Answer: With any new calendar, even one with a new year-start and year-division structure, it's possible to name dates, in that new calendar, that correspond to the Roman-Gregorian dates that bound some perceived season.

Just to give an example, it's often said that Winter north of the equator, and Summer south of the equator, correspond pretty much to December, January and February.

Well, December starts about 3 weeks before the South-Solstice. ...and December, January and February have about 13 weeks. That means that, in the South-Solstice WeekDate calendar, northern Winter and southern Summer run from week 50 through week 10 (...of the following year).

In fact, that determination is easier with WeekDate, because, like any duration, that interval's determination would be complicated by months. As I said, months are a complication.

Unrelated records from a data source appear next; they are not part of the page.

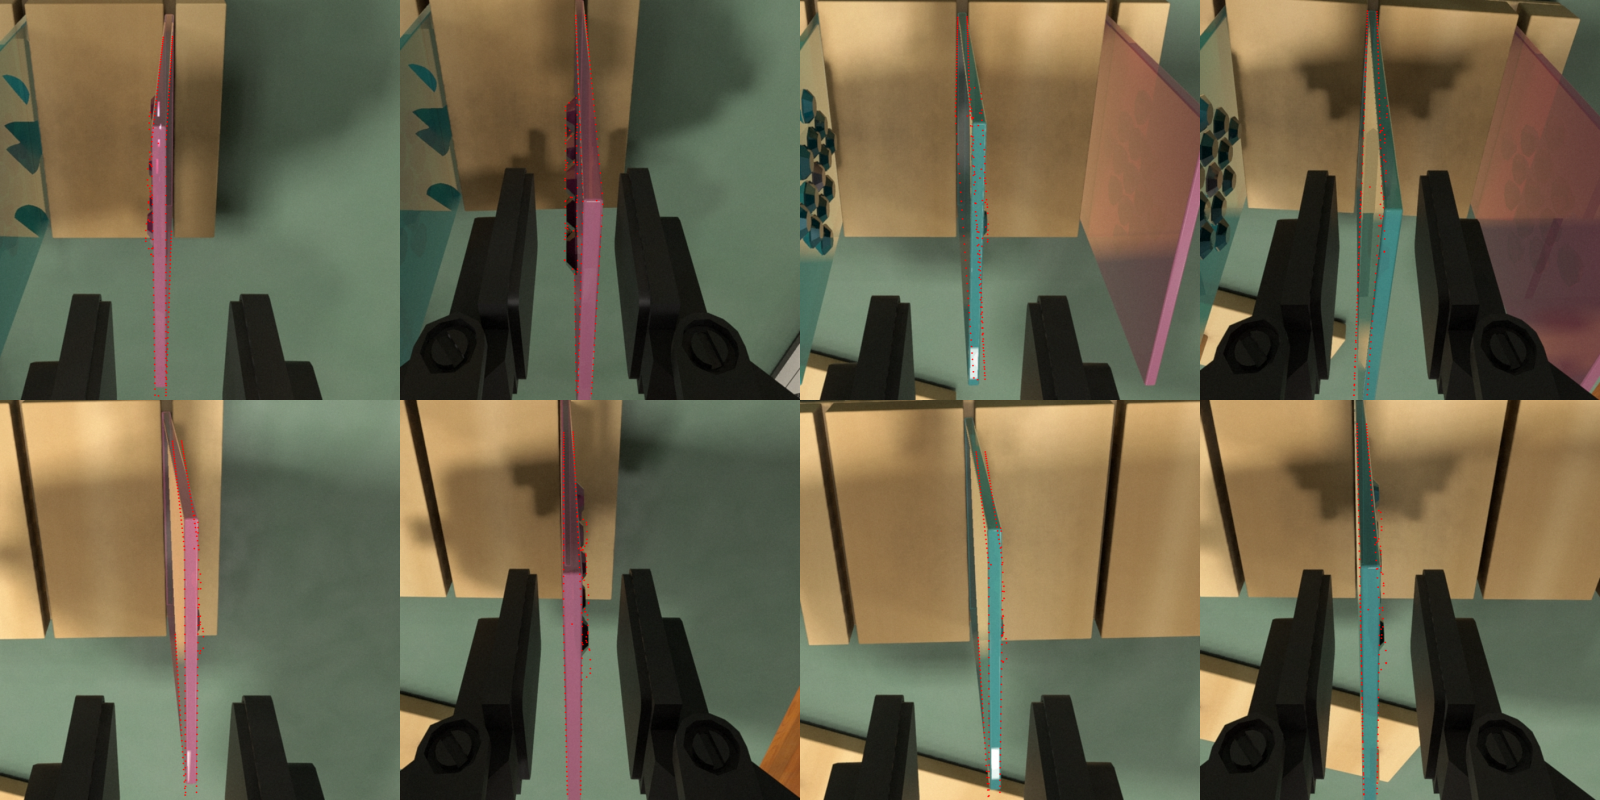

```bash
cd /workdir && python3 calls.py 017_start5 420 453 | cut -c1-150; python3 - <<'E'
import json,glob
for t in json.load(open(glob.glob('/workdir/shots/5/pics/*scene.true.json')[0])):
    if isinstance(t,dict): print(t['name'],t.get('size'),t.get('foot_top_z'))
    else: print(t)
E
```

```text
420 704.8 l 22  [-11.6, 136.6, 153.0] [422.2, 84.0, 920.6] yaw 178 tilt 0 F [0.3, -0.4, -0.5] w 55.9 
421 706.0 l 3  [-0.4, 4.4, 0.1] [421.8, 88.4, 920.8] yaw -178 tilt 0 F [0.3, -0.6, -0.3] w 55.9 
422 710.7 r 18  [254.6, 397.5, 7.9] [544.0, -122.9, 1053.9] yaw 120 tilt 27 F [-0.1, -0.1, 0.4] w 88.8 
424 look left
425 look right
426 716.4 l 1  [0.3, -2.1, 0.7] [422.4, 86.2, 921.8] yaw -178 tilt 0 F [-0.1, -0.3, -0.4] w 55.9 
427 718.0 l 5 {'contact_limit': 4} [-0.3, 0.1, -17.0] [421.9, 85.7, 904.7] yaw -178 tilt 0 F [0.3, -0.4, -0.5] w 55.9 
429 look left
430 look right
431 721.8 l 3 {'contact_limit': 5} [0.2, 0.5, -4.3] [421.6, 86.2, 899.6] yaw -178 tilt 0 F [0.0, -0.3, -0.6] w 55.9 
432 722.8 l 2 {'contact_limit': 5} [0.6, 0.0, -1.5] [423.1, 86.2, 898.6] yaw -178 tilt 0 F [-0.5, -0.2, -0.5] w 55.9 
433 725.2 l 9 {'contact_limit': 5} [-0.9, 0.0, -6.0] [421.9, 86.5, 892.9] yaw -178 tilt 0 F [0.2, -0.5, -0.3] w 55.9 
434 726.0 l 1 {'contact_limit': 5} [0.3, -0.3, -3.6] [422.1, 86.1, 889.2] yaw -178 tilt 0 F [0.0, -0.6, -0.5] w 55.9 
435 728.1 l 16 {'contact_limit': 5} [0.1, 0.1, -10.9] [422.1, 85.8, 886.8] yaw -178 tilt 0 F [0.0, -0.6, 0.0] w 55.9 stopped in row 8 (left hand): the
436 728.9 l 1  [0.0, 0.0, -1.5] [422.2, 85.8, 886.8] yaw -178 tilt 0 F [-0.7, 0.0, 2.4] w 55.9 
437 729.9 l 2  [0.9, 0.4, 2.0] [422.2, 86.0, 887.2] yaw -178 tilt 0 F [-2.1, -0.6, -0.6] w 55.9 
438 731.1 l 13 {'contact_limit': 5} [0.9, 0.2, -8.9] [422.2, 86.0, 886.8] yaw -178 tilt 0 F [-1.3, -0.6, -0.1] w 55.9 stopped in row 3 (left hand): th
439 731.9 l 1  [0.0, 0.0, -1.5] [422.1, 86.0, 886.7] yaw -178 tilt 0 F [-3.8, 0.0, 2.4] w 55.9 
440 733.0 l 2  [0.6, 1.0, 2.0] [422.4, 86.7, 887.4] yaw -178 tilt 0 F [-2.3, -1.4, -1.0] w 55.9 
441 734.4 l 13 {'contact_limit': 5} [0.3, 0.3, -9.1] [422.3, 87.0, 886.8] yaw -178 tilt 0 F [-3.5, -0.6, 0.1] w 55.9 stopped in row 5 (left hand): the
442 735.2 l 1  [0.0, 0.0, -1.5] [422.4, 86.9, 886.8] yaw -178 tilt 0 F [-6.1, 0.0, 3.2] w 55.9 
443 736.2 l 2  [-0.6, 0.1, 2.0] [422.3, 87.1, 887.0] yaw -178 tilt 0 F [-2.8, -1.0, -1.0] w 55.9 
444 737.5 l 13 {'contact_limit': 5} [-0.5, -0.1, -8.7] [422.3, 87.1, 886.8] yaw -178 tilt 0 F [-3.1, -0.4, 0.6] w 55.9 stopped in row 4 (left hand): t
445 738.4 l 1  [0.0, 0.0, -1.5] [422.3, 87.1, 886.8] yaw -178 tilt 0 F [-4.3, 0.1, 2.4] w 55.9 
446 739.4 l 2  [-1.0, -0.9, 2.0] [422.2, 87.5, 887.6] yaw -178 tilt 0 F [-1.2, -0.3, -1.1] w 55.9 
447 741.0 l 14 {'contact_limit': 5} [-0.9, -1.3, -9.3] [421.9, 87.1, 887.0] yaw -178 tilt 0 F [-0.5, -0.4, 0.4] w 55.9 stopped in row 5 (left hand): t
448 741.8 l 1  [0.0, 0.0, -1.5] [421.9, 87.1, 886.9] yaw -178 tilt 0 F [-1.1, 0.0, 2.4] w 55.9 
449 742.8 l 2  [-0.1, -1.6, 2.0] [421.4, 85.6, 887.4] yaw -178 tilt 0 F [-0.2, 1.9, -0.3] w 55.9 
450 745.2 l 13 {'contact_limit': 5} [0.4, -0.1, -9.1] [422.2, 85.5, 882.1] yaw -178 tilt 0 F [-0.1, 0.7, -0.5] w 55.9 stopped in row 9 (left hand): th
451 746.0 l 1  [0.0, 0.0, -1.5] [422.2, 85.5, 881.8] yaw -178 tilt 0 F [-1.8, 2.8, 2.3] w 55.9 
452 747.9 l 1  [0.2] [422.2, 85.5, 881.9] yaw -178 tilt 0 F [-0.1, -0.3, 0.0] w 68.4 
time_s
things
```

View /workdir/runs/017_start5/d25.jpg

Additionally, because the calendar-year starts very close to the South-Solstice, the week-number gives a good indication of the solar ecliptic-longitude, by which the solar-declination can be calculated or estimated.

Today, Gregorian January 19th,  has the South-Solstice WeekDate date of 2019-W04-6. That’s in the range of Week 50 thru Week 10, so that’s in northern Winter.  We’re late in Week 4, meaning it’s nearly 4 weeks since the South-Solstice. Since there are about 13 weeks of Winter, and we’re now almost 3 + 4 = 7 weeks into Winter, then we’re roughly halfway through Winter.

Thus, South-Solstice WeekDate gives you that progress-through-Winter percentage in a direct way.

That percentage is particularly convenient to determine with a WeekDate calendar, because of the simplicity of having weeks as the only year-division.

And if you reside in the Tropics or the Arctic, there likewise are a few week-numbers that bound the familiar seasons where you reside.

For another thing, the week-numbers give you information that our Roman months don’t give:  Solar ecliptic longitude  (…where the Sun is, with respect to solstices and equinoxes). That’s because Week 1 starts very close to the South-Solstice.

Of course, with engagement-calendars, with South-Solstice WeekDate, the beginnings of consensus-seasons could be marked on the appropriate dates’ day-squares.  That’s what current printed calendars now purport to do, when they tell us when their 4 seasons supposedly begin (…but announce the beginnings of astronomical quarters that they mistakenly name as terrestrial seasons).